RESISTANCE CINEMA Presents “INSIDE JOB” - Winner Academy Award 2011 Best Documentary, Sony Pictures Classics, Produced by Charles Ferguson and Audrey Marrs, Directed by Charles Ferguson, Narrated by Matt Damon, (2010, 109 minutes)
WHEN: Sunday June 12, 2011 1:15pm
WHERE: Community Church of NT, Gallery Room 28 East 35th st. between Park Ave. & Madison Ave.
ADMISSION: Free, donations appreciated
"Forgive me, I must start by pointing out that three years after our horrific financial crisis caused by financial fraud, not a single financial executive has gone to jail, and that's wrong," Director Charles Ferguson, accepting the 2011 Academy Award for Best Documentary
From Academy Award nominated filmmaker, Charles Ferguson (“No End In Sight”), comes INSIDE JOB, the first film to expose the shocking truth behind the economic crisis of 2008. The global financial meltdown, at a cost of over $20 trillion, resulted in millions of people losing their homes and jobs. Through extensive research and interviews with major financial insiders, politicians and journalists, INSIDE JOB traces the rise of a rogue industry and unveils the corrosive relationships which have corrupted politics, regulation and academia.
Narrated by Academy Award winner Matt Damon, INSIDE JOB was made on location in the United States, Iceland, England, France, Singapore, and China.
The film focuses on changes in the financial industry in the decade leading up to the crisis, the political movement toward deregulation, and how the development of complex trading such as the derivatives market allowed for large increases in risk taking that circumvented older regulations that were intended to control systemic risk. In describing the crisis as it unfolded, the film also looks at conflicts of interest in the financial sector, many of which it suggests are not properly disclosed. It shows that these conflicts of interest affected credit rating agencies as well as academics who receive funding as consultants but do not disclose this information in their academic writing, and that these conflicts played a role in obscuring and exacerbating the crisis.
Within the derivatives market, the film contends that the high risks that began with subprime lending were transferred from investors to other investors who, due to questionable rating practices, falsely believed that the investments were safe. Thus, lenders were pushed to sign up mortgages without regard to risk, or even favoring higher interest rate loans, since, once these mortgages were packaged together, the risk was disguised. The resulting products would often have AAA ratings, equal to U.S. government bonds. The products could then be used even by investors such as retirement funds who are required to limit themselves to the safest investments.
One topic which few others have addressed is the role of academia in the crisis. Ferguson notes that many of the leading professors and leading faculty members of the economics and business school establishments often derive large proportions of their incomes from either engaging as consultants, or speaking engagements. As examples he uses a Harvard University economist’s ties to AIG and J.P. Morgan & Co., the current dean of the Columbia Business School, affiliated with KKR and BlackRock Financial. In embarrassing and somewhat caustic interviews they all deny the existence of any conflict of interest between academia and the banking sector.

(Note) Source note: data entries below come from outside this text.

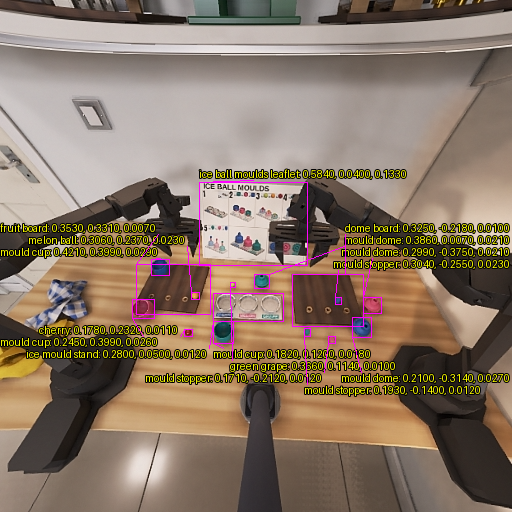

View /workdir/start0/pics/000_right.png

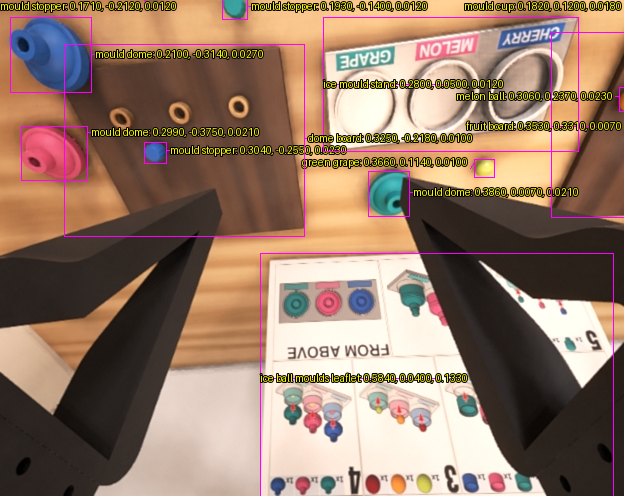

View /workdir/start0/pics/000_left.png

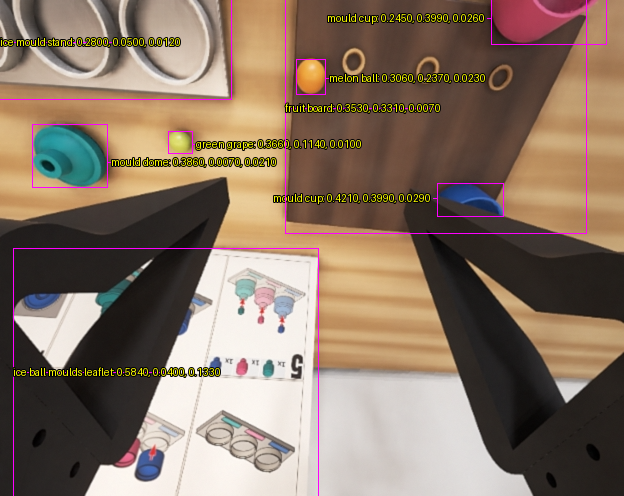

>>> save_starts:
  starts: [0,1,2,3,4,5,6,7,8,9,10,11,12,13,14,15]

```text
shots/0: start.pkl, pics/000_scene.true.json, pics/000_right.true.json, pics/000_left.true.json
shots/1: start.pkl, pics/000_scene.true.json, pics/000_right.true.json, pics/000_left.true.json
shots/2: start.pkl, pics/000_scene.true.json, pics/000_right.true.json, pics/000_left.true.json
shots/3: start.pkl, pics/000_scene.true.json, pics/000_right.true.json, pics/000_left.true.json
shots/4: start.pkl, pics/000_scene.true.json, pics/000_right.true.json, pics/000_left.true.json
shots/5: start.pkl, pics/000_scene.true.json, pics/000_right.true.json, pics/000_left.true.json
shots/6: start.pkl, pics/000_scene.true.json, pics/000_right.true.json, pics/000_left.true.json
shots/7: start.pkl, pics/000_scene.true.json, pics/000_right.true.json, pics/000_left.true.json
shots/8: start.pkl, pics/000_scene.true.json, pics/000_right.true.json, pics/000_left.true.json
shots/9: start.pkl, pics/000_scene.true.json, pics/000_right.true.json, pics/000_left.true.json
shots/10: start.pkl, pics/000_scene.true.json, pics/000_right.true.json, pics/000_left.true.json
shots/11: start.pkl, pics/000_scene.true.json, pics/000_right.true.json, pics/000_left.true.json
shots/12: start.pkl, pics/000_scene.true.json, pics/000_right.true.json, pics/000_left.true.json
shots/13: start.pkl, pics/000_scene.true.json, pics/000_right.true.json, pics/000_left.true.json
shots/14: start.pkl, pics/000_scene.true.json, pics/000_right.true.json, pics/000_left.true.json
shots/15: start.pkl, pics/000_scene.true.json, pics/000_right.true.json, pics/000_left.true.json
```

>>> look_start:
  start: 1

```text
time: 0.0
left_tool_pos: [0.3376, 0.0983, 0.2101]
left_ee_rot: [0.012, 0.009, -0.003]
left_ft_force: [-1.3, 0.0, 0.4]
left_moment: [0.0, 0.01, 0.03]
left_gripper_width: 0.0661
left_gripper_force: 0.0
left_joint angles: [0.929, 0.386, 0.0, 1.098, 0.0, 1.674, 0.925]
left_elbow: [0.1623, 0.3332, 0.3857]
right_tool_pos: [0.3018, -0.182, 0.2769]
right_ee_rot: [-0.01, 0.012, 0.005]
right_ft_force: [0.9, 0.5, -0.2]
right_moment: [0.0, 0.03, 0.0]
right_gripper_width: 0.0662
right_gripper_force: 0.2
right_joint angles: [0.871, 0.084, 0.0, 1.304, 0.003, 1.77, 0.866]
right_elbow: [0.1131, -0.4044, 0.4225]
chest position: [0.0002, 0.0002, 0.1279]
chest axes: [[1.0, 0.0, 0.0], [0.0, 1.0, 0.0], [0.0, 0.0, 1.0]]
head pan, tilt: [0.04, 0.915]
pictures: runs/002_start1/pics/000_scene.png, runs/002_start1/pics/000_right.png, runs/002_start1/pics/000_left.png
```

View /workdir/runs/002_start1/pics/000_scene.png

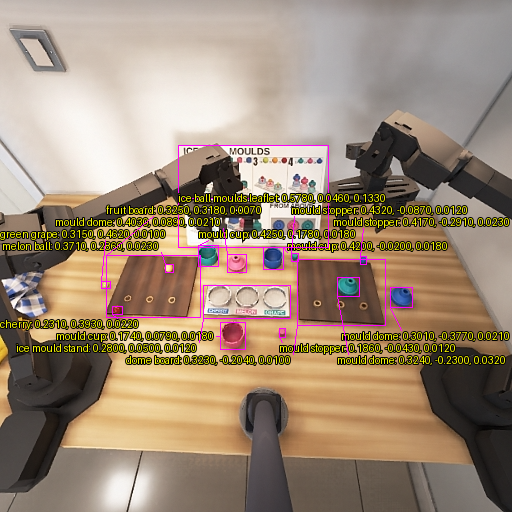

The film ends by contending that despite recent financial regulations, the underlying system has not changed; rather the remaining banks are only bigger, while all the incentives remain the same, and not a single top executive has been prosecuted for their role in the global financial meltdown.
“If you’re not enraged by the end of the movie, you weren’t paying attention.”
Mary and Richard Corliss, TIME Magazine
“…. .it should be shown in every college and high school, in all the economics, civics or social studies classes in America, to inform a generation that might, possibly, recognize our essentially greedy human nature and figure out how to learn from past mistakes. Explains complex ideas with a clarity and skill that make them comprehensible to anyone willing to pay attention."
Marshall Fine – Huffington Post
"No financial journalist could have made this film: we were all far too close to the people and events depicted in it, which turn out to have really needed an outsider's perspective. In expert hands, the medium, at least when it's under the control of Charles Ferguson, can do a spectacularly good job of presenting what happened and why. A must-see for pretty much everybody."
Felix Salmon - Reuters
"INSIDE JOB deserves to be considered an authoritative primer on the financial collapse. Charles Ferguson lays out in methodical and stunning detail the factors that led to the financial collapse of 2008, threading viewers through a complicated skein of financial information with smooth assurance and clear-eyed analysis."
Ann Hornaday – Washington Post
"A crime story like no other in history. Ferguson spells out with remarkable clarity complicated financial matters at the heart of the meltdown."
Dave Germain – Associated Press
"The year’s most essential film, a must-see for anyone who cares about the health of this country."
Erica Abeel – Huffington Post
"This movie has the rare gifts of lucid passion and informed rage...provides the most comprehensive brief narrative of the causes of the crisis."